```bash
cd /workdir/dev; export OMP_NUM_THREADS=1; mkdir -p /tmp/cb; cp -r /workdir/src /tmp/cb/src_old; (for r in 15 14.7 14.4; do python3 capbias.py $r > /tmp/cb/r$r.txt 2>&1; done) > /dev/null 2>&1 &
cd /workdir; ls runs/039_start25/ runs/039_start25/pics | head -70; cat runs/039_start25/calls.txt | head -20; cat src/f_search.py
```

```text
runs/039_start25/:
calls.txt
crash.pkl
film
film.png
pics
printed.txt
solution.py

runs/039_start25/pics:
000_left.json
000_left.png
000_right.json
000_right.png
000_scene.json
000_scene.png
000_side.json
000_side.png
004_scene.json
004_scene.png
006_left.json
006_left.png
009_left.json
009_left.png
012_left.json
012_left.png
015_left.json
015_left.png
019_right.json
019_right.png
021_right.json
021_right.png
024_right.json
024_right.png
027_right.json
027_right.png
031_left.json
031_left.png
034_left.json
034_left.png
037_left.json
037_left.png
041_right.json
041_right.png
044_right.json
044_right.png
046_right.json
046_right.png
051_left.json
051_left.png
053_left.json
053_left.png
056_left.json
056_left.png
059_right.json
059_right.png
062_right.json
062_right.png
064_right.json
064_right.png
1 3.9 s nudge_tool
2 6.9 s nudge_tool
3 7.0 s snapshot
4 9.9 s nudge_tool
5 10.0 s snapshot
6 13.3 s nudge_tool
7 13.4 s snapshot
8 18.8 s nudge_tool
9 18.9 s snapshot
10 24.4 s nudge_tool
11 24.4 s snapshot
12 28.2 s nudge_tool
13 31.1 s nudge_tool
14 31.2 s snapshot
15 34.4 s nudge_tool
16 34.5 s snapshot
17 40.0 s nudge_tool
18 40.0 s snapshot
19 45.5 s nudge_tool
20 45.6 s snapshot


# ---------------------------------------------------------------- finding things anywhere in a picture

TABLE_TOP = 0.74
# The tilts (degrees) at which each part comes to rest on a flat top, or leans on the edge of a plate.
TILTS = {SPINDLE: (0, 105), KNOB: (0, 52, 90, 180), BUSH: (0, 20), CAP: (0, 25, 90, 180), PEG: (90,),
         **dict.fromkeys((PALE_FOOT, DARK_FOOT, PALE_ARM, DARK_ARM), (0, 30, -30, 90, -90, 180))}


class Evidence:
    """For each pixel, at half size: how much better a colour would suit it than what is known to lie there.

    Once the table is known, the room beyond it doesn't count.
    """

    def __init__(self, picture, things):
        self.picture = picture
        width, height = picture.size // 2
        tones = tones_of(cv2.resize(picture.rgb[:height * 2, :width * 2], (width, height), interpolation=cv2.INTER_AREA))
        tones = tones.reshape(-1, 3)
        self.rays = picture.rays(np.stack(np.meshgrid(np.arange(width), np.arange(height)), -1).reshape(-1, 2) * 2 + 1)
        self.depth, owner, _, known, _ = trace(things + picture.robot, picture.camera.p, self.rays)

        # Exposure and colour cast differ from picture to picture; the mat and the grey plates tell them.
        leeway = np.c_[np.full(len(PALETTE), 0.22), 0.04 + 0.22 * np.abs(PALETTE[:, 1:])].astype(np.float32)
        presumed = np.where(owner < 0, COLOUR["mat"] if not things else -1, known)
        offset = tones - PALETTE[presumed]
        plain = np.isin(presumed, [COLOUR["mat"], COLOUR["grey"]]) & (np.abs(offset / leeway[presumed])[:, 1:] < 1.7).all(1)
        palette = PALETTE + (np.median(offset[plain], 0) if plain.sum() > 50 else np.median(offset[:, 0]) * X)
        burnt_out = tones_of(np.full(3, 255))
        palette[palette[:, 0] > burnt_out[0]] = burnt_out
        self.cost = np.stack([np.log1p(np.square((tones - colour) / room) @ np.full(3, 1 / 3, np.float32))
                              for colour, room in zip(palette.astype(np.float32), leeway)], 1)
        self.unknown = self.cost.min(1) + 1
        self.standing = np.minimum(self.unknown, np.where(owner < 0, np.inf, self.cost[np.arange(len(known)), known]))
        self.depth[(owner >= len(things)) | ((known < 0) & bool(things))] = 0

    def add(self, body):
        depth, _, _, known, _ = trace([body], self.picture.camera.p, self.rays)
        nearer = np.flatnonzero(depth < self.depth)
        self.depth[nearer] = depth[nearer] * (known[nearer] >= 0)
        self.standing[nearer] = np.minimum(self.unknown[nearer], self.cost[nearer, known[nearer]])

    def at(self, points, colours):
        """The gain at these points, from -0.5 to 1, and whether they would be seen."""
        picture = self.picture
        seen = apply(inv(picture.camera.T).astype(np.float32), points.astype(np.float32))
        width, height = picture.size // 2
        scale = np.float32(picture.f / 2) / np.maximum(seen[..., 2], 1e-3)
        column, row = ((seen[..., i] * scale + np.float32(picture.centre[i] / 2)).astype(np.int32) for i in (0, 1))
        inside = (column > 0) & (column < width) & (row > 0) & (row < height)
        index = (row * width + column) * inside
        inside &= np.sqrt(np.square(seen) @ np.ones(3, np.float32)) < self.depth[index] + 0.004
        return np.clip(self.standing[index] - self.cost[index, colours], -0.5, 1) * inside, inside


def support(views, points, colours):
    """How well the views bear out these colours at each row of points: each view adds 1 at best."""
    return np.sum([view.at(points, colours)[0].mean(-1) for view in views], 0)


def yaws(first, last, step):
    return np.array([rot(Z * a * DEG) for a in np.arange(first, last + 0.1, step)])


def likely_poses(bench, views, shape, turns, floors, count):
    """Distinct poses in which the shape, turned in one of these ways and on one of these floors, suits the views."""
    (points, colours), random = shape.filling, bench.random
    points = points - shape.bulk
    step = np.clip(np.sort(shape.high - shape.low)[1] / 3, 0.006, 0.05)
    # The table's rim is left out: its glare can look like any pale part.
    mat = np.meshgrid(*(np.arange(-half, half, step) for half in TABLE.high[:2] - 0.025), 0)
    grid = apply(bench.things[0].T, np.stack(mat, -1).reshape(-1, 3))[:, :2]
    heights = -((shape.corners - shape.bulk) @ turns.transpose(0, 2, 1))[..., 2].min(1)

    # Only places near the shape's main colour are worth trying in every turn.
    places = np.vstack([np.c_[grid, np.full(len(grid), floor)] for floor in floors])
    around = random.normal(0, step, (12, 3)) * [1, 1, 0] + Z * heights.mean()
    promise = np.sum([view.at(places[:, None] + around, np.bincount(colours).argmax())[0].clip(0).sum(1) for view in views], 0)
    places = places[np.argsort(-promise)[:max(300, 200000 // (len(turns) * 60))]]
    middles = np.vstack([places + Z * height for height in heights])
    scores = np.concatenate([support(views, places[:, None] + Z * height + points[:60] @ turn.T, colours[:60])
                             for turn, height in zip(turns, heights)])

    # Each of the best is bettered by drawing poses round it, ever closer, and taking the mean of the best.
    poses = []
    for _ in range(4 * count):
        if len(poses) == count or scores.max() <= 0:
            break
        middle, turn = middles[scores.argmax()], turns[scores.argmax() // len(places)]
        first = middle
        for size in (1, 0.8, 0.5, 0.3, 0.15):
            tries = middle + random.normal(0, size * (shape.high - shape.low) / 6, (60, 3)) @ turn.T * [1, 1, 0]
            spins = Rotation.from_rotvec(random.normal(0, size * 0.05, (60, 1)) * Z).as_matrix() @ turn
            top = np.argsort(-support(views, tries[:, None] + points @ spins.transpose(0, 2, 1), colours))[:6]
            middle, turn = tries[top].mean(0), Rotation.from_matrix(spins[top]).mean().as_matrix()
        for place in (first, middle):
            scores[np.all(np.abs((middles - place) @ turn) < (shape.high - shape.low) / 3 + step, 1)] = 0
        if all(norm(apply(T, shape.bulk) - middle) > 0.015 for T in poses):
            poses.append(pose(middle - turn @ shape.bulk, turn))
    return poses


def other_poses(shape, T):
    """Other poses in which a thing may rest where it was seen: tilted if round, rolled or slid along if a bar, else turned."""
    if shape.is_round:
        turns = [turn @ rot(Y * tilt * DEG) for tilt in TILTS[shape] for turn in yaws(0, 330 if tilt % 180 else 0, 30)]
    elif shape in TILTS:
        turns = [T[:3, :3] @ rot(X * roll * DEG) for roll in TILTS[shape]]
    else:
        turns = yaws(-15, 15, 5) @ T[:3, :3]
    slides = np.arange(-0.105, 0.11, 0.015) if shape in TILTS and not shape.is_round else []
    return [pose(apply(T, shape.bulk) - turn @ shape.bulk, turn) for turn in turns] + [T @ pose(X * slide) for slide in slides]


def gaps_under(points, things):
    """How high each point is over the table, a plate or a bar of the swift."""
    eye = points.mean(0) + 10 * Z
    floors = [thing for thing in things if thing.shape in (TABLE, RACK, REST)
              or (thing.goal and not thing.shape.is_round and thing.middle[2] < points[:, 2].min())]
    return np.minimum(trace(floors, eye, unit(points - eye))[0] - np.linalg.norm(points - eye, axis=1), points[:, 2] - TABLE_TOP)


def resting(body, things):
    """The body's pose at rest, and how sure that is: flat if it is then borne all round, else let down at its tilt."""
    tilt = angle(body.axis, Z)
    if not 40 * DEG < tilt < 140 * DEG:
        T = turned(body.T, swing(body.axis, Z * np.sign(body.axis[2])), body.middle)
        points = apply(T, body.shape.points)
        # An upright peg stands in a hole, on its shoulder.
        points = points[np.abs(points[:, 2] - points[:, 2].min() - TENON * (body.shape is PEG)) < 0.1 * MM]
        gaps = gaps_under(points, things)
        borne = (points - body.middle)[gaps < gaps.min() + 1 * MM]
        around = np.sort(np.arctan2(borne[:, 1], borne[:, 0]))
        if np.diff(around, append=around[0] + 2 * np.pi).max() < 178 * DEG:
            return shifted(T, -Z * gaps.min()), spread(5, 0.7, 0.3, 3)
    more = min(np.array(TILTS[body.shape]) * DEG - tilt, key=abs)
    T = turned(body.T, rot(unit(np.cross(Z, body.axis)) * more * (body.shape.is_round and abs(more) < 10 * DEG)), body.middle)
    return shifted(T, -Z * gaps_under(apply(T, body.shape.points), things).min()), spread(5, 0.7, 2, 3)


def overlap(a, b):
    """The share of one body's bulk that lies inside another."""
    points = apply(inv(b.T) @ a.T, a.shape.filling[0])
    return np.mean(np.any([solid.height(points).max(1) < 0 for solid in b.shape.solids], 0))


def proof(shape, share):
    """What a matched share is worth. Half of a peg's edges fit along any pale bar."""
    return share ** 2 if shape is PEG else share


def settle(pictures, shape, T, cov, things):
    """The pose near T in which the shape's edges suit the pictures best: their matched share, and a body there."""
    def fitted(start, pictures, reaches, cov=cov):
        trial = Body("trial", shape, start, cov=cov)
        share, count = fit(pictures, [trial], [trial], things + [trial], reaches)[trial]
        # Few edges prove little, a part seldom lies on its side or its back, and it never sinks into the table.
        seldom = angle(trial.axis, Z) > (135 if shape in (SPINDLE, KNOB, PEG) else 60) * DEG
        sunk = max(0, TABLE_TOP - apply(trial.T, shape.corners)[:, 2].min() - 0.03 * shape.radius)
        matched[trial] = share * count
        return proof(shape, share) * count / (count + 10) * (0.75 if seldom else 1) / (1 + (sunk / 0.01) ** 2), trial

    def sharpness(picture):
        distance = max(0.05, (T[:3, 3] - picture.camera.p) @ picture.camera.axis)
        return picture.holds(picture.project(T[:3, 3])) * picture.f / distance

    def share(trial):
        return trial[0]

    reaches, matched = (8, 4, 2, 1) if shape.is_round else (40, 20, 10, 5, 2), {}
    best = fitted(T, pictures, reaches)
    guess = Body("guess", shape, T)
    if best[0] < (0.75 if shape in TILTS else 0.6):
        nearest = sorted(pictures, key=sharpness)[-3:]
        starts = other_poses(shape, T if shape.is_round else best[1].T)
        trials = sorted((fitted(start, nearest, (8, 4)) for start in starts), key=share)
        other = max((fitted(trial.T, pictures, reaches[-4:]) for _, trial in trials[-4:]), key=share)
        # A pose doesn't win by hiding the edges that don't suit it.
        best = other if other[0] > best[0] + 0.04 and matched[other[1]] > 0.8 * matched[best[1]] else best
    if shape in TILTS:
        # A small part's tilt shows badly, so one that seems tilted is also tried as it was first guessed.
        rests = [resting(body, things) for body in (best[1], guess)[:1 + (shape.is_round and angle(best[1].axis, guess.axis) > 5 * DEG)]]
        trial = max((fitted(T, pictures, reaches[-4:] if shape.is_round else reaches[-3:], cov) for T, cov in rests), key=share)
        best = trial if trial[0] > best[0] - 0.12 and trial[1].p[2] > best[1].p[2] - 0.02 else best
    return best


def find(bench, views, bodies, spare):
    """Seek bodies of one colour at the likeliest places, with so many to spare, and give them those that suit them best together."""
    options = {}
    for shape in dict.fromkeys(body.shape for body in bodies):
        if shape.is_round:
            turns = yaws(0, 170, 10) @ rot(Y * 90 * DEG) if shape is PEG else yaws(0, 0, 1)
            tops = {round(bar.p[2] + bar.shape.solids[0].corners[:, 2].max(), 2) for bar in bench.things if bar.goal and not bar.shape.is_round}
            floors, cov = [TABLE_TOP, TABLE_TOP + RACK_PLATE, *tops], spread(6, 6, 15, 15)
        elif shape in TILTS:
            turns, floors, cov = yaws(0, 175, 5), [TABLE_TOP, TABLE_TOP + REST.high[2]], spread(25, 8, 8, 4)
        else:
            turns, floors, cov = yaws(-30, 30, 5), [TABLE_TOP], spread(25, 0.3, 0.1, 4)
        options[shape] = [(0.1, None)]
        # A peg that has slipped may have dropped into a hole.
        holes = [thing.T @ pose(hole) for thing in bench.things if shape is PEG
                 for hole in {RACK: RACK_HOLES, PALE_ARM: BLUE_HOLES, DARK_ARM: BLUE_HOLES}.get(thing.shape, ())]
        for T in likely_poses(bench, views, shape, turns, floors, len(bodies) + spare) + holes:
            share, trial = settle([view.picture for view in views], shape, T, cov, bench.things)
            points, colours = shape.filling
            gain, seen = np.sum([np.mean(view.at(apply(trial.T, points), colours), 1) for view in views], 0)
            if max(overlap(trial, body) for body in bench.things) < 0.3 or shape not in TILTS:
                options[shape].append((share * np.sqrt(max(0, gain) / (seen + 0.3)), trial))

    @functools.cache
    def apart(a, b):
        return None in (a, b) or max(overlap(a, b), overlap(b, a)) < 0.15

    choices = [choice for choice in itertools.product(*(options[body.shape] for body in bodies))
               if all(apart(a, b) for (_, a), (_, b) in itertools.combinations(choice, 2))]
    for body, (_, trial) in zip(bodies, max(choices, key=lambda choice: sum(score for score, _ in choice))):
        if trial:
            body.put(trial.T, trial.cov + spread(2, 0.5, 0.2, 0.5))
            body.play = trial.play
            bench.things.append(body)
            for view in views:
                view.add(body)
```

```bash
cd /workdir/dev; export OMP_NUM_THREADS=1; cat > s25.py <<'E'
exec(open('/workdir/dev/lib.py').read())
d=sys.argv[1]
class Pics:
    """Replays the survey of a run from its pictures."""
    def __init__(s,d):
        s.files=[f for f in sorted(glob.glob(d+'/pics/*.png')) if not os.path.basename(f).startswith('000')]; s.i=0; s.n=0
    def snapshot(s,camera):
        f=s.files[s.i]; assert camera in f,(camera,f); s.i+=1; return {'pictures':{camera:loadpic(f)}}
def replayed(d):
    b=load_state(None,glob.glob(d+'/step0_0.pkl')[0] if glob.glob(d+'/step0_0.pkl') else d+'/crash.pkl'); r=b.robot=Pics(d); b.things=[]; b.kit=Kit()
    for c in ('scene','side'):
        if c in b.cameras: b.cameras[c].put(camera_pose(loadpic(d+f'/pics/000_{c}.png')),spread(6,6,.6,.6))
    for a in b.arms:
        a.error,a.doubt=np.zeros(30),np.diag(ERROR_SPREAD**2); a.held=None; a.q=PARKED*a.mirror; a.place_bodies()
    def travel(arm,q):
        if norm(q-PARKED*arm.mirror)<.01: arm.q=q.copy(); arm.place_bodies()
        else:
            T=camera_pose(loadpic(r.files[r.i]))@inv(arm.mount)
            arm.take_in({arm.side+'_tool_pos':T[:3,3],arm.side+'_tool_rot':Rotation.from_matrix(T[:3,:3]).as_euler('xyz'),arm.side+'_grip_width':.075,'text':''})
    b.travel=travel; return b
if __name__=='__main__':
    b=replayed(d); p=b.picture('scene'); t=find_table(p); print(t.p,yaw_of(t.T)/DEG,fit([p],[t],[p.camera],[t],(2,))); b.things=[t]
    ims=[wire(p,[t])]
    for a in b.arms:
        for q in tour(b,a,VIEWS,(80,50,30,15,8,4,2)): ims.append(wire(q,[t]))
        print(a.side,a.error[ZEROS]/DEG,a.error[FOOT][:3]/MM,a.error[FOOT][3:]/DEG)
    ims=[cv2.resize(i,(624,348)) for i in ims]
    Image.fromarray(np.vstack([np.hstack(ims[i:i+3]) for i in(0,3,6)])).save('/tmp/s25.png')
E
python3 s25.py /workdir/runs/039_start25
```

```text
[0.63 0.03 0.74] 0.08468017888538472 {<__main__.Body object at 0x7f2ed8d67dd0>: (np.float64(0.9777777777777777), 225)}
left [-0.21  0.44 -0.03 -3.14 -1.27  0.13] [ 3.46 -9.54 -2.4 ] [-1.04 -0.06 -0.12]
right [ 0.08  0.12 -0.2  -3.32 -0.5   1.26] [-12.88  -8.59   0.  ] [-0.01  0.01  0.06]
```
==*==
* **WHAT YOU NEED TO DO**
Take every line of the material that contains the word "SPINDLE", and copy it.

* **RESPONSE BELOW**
TILTS = {SPINDLE: (0, 105), KNOB: (0, 52, 90, 180), BUSH: (0, 20), CAP: (0, 25, 90, 180), PEG: (90,),
        seldom = angle(trial.axis, Z) > (135 if shape in (SPINDLE, KNOB, PEG) else 60) * DEG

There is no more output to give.